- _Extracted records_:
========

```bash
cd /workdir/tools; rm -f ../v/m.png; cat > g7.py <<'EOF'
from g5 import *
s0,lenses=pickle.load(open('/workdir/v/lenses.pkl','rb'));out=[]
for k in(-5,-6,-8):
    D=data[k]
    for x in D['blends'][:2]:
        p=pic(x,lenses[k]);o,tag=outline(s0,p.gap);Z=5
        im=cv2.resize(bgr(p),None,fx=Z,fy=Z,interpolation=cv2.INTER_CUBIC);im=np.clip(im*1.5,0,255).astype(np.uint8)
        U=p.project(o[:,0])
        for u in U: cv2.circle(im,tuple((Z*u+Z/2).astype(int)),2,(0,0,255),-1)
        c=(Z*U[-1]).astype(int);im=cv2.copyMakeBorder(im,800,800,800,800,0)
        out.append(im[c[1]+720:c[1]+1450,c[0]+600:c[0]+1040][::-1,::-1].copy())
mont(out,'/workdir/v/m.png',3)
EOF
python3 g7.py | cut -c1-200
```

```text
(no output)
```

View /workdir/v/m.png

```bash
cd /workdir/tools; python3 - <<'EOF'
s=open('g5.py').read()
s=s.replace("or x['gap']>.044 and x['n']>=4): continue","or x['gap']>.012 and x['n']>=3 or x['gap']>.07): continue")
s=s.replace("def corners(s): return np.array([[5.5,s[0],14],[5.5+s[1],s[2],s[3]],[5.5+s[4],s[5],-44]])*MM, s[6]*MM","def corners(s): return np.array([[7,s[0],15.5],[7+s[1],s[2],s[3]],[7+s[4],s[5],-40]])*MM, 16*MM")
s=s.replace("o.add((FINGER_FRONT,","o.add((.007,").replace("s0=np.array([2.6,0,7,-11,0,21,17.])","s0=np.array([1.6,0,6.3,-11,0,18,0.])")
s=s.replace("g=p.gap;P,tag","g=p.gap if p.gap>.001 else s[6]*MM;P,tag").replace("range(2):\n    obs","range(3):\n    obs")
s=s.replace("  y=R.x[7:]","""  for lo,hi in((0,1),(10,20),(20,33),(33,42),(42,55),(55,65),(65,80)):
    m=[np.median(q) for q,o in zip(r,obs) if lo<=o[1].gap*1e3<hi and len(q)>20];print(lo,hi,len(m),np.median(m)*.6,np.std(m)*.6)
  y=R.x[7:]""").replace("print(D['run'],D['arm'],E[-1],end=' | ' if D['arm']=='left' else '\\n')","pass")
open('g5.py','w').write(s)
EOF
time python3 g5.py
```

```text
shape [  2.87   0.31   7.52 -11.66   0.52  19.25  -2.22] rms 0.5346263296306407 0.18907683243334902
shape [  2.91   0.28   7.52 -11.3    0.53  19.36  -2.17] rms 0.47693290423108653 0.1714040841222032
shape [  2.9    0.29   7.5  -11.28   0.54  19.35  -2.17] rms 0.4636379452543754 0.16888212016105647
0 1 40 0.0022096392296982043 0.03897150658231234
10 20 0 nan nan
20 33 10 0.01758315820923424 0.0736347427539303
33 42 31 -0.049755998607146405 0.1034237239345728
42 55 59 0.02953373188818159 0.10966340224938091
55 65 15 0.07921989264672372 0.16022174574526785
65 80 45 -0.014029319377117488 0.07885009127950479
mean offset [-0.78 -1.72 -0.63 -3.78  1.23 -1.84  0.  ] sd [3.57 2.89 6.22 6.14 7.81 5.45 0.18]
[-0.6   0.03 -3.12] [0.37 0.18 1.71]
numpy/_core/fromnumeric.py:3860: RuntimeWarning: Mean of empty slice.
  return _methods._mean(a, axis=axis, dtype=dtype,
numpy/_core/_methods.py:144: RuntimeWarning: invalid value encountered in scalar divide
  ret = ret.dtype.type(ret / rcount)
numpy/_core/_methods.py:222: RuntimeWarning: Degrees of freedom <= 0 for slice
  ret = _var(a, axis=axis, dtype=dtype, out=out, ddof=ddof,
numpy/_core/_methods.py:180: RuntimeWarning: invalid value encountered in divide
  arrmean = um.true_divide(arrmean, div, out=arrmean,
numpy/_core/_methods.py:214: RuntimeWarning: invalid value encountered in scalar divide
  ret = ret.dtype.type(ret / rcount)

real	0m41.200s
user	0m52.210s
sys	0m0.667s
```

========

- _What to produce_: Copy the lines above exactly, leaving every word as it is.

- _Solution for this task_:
```bash
cd /workdir/tools; rm -f ../v/m.png; cat > g7.py <<'EOF'
from g5 import *
s0,lenses=pickle.load(open('/workdir/v/lenses.pkl','rb'));out=[]
for k in(-5,-6,-8):
    D=data[k]
    for x in D['blends'][:2]:
        p=pic(x,lenses[k]);o,tag=outline(s0,p.gap);Z=5
        im=cv2.resize(bgr(p),None,fx=Z,fy=Z,interpolation=cv2.INTER_CUBIC);im=np.clip(im*1.5,0,255).astype(np.uint8)
        U=p.project(o[:,0])
        for u in U: cv2.circle(im,tuple((Z*u+Z/2).astype(int)),2,(0,0,255),-1)
        c=(Z*U[-1]).astype(int);im=cv2.copyMakeBorder(im,800,800,800,800,0)
        out.append(im[c[1]+720:c[1]+1450,c[0]+600:c[0]+1040][::-1,::-1].copy())
mont(out,'/workdir/v/m.png',3)
EOF
python3 g7.py | cut -c1-200
```

```text
(no output)
```

View /workdir/v/m.png

```bash
cd /workdir/tools; python3 - <<'EOF'
s=open('g5.py').read()
s=s.replace("or x['gap']>.044 and x['n']>=4): continue","or x['gap']>.012 and x['n']>=3 or x['gap']>.07): continue")
s=s.replace("def corners(s): return np.array([[5.5,s[0],14],[5.5+s[1],s[2],s[3]],[5.5+s[4],s[5],-44]])*MM, s[6]*MM","def corners(s): return np.array([[7,s[0],15.5],[7+s[1],s[2],s[3]],[7+s[4],s[5],-40]])*MM, 16*MM")
s=s.replace("o.add((FINGER_FRONT,","o.add((.007,").replace("s0=np.array([2.6,0,7,-11,0,21,17.])","s0=np.array([1.6,0,6.3,-11,0,18,0.])")
s=s.replace("g=p.gap;P,tag","g=p.gap if p.gap>.001 else s[6]*MM;P,tag").replace("range(2):\n    obs","range(3):\n    obs")
s=s.replace("  y=R.x[7:]","""  for lo,hi in((0,1),(10,20),(20,33),(33,42),(42,55),(55,65),(65,80)):
    m=[np.median(q) for q,o in zip(r,obs) if lo<=o[1].gap*1e3<hi and len(q)>20];print(lo,hi,len(m),np.median(m)*.6,np.std(m)*.6)
  y=R.x[7:]""").replace("print(D['run'],D['arm'],E[-1],end=' | ' if D['arm']=='left' else '\\n')","pass")
open('g5.py','w').write(s)
EOF
time python3 g5.py
```

```text
shape [  2.87   0.31   7.52 -11.66   0.52  19.25  -2.22] rms 0.5346263296306407 0.18907683243334902
shape [  2.91   0.28   7.52 -11.3    0.53  19.36  -2.17] rms 0.47693290423108653 0.1714040841222032
shape [  2.9    0.29   7.5  -11.28   0.54  19.35  -2.17] rms 0.4636379452543754 0.16888212016105647
0 1 40 0.0022096392296982043 0.03897150658231234
10 20 0 nan nan
20 33 10 0.01758315820923424 0.0736347427539303
33 42 31 -0.049755998607146405 0.1034237239345728
42 55 59 0.02953373188818159 0.10966340224938091
55 65 15 0.07921989264672372 0.16022174574526785
65 80 45 -0.014029319377117488 0.07885009127950479
mean offset [-0.78 -1.72 -0.63 -3.78  1.23 -1.84  0.  ] sd [3.57 2.89 6.22 6.14 7.81 5.45 0.18]
[-0.6   0.03 -3.12] [0.37 0.18 1.71]
numpy/_core/fromnumeric.py:3860: RuntimeWarning: Mean of empty slice.
  return _methods._mean(a, axis=axis, dtype=dtype,
numpy/_core/_methods.py:144: RuntimeWarning: invalid value encountered in scalar divide
  ret = ret.dtype.type(ret / rcount)
numpy/_core/_methods.py:222: RuntimeWarning: Degrees of freedom <= 0 for slice
  ret = _var(a, axis=axis, dtype=dtype, out=out, ddof=ddof,
numpy/_core/_methods.py:180: RuntimeWarning: invalid value encountered in divide
  arrmean = um.true_divide(arrmean, div, out=arrmean,
numpy/_core/_methods.py:214: RuntimeWarning: invalid value encountered in scalar divide
  ret = ret.dtype.type(ret / rcount)

real	0m41.200s
user	0m52.210s
sys	0m0.667s
```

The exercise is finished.